A noite fascina-me.
Eu sei que é o dia que traz o sol e a luz e o calor e as cores, o céu azul, os campos verdejantes, a água cristalina, os pássaros nas árvores, a vida a toda a volta. Eu sei. Sei isso tudo. Mas, ainda assim, é a noite que me cativa.
De preferência, se puder escolher, aquelas noites durante a semana de trabalho, porque nessas, bem a meio, sais de mansinho à varanda e escutas o silêncio. Apenas e só. Consegues ouvi-lo: para lá do teu muro, a súbita cessação do caos do dia, pairando no ar como uma melodia muda, suspensa, em pausa indefinida.
Lá no alto, a lua e as estrelas fazem-te sentir que não estás sozinha, ainda que estivesses num deserto. Sussurram-te lá do longe que também elas estão acordadas para te fazerem companhia. Na rua, mais abaixo, os semáforos alternam num jogo de luz e sombra, entre o verde e o amarelo e o vermelho, para um trânsito invisível. Imagino por dois segundos a brisa do ar a parar obedientemente perante o vermelho, atravessando depois o cruzamento sob a luz verde, num pára-arranca ritmado, suave.
A ausência de tudo apazigua a mente e reconforta a alma. Sem o sol, vai-se a luz; sem a luz, vão-se as pessoas; sem as pessoas, vão-se os carros e as lambretas, vai-se o ruído, vai-se a agitação, vai-se a pressa, vai-se a ansiedade. Ficas tu, acordada, e uma paz infinita à tua volta. É desse silêncio e dessa paz que eu mais gosto. Os meus quinze minutos, num dia que dizem ter vinte e quatro horas, só para mim. Eu e os meus botões. Eu e os meus pensamentos. Eu e as minhas reflexões sobre o dia que passou.
Reflectes sobre os pais que estão longe, sobre os avós que estão velhos, sobre os irmãos que constroem as suas vidas pedra sobre pedra, sobre os amigos que vão casando, sobre os problemas dos outros que tomas para ti como teus e, por fim, sobre ti mesma. Sobre os teus sucessos e os teus fracassos, os teus desejos e os teus medos, as tuas ambições e as tuas fragilidades.
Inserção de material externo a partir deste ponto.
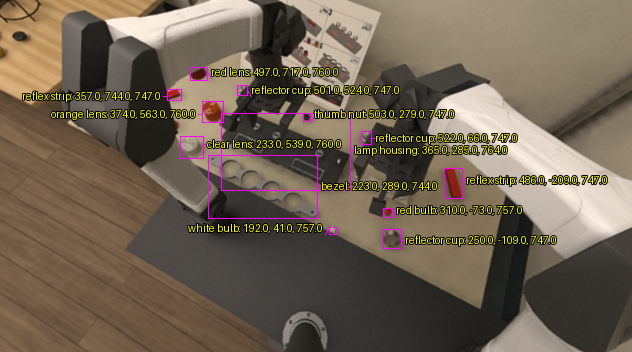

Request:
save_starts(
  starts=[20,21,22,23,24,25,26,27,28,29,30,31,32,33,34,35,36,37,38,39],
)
Especialmente aquelas mais sombrias, que evitas durante o dia, mas de que durante a noite não tens como fugir.
Depois, medes o valor do dia que terminou pela soma ponderada de todas essas parcelas e pela forma como, por fim, isso se reflectiu em ti, bem no fundo do teu ser; no fundo do teu coração de que não falas e não revelas a ninguém. Fica em teu segredo, de ti para ti, entre as estrelas e a lua e os semáforos que continuam piscando. E é por isso que tanto me cativa a noite, porque conhecer a noite é conheceres cantos de ti que nunca conheceste; é ires mais longe e é ires mais fundo ao centro de quem és e é, por tudo isso, conheceres e aprenderes a conviver em paz com cada traço de ti, os bons e os menos bons. Aqueles de que gostas, aqueles que desprezas e aqueles que odeias.
Na noite seguinte tornas a esgueirar-te lá para fora em plena madrugada e o silêncio apodera-se de ti como droga no sangue. A experiência torna-se hábito, depois rotina e pouco depois vício. Não contas a ninguém, mas o dia seguinte nasce e tu só fazes figas para que passe depressa e a noite regresse, para te sentares de novo na varanda, à mesa com o silêncio, frente a frente contigo própria.